BACKGROUND
Mild cognitive impairment is a transitional stage between normal cognitive aging and dementia. Identifying individuals at the preMCI stage, prior to the onset of mild cognitive decline, can be pivotal for early interventions aimed to reduce the progression neurodegeneration.
OBJECTIVE
The objective of this study is to develop convolutional neural networks trained on fluid attenuated inversion recovery magnetic resonance imaging for classification of preMCI in an imbalanced cohort of 350 participants.
METHODS
A DenseNet 264 convolutional neural network was trained on an imbalanced dataset of 350 participants with a dataset split into 64%, training, 16% validation, and 20% testing sets. Training was conducted with a batch size=70, epoch=200, processing images resized to a uniform dimension of 128×128×128 voxels, and optimizer=Adam. The optimization of our network was conducted using the Adam Optimizer with a learning rate of 10-3 and a weight decay of 5-4. Data augmentation strategy included Random affine transformation, random rotation across an axis, and random Gaussian noise on each image during training.
RESULTS
Mean age of the participants was 71.6 (SD 5.14); the average educational attainment was 16.3 years (SD 2.39).

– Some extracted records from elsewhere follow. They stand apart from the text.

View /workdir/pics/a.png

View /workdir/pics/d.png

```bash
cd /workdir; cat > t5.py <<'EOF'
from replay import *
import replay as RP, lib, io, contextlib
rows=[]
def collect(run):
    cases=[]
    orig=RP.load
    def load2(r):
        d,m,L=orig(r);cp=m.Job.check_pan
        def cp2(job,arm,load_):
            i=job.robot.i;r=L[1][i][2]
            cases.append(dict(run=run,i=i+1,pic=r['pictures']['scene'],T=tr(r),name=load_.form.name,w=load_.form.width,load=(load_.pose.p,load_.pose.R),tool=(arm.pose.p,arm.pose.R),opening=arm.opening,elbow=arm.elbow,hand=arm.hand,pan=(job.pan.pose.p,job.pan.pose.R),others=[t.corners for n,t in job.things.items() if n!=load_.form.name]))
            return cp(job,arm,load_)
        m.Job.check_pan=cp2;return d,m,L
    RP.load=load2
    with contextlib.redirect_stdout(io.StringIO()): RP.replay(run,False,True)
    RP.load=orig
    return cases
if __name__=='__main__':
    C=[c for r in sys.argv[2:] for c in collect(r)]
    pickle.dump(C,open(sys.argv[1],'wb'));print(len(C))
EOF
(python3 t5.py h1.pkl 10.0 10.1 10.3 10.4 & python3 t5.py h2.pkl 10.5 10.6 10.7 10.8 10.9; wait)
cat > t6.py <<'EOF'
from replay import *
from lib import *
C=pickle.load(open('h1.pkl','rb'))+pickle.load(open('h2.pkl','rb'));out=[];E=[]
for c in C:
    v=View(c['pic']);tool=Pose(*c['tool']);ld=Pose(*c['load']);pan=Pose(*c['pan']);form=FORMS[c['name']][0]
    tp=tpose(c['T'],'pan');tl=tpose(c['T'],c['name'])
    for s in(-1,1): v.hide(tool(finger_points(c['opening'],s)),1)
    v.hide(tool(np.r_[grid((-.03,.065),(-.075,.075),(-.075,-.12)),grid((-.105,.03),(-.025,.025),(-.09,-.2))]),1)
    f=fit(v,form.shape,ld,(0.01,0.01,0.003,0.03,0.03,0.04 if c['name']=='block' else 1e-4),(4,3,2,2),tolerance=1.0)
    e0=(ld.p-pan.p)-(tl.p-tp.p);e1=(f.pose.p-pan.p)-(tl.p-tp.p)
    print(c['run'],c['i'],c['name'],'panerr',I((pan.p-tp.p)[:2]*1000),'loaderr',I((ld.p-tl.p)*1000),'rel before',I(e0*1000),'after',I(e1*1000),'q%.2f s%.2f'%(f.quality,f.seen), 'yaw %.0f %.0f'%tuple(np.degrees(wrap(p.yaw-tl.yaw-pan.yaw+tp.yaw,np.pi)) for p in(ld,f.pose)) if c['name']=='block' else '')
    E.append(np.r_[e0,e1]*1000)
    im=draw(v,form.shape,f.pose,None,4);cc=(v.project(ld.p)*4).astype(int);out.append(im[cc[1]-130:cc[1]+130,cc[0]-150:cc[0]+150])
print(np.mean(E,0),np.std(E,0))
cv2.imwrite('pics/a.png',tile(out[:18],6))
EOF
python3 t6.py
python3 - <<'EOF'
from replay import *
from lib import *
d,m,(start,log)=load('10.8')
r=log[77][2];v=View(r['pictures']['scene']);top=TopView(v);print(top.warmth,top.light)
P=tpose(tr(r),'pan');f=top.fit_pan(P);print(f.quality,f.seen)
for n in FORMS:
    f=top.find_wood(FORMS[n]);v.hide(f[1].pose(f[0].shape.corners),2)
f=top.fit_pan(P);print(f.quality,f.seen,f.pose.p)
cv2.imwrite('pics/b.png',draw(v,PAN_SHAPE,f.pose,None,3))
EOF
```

The mean MoCA score was 26.7 (SD 1.93). Our DenseNet mode achieved R2=0.146 and RMSE=0.569.
CONCLUSIONS
These findings underscore the potential of brain imaging and DL to identify this at-risk population, offering a promising tool for early detection and potential personalized preventative strategies against cognitive decline. Further research is warranted to improve upon the results to validate these findings in a larger, more diverse population.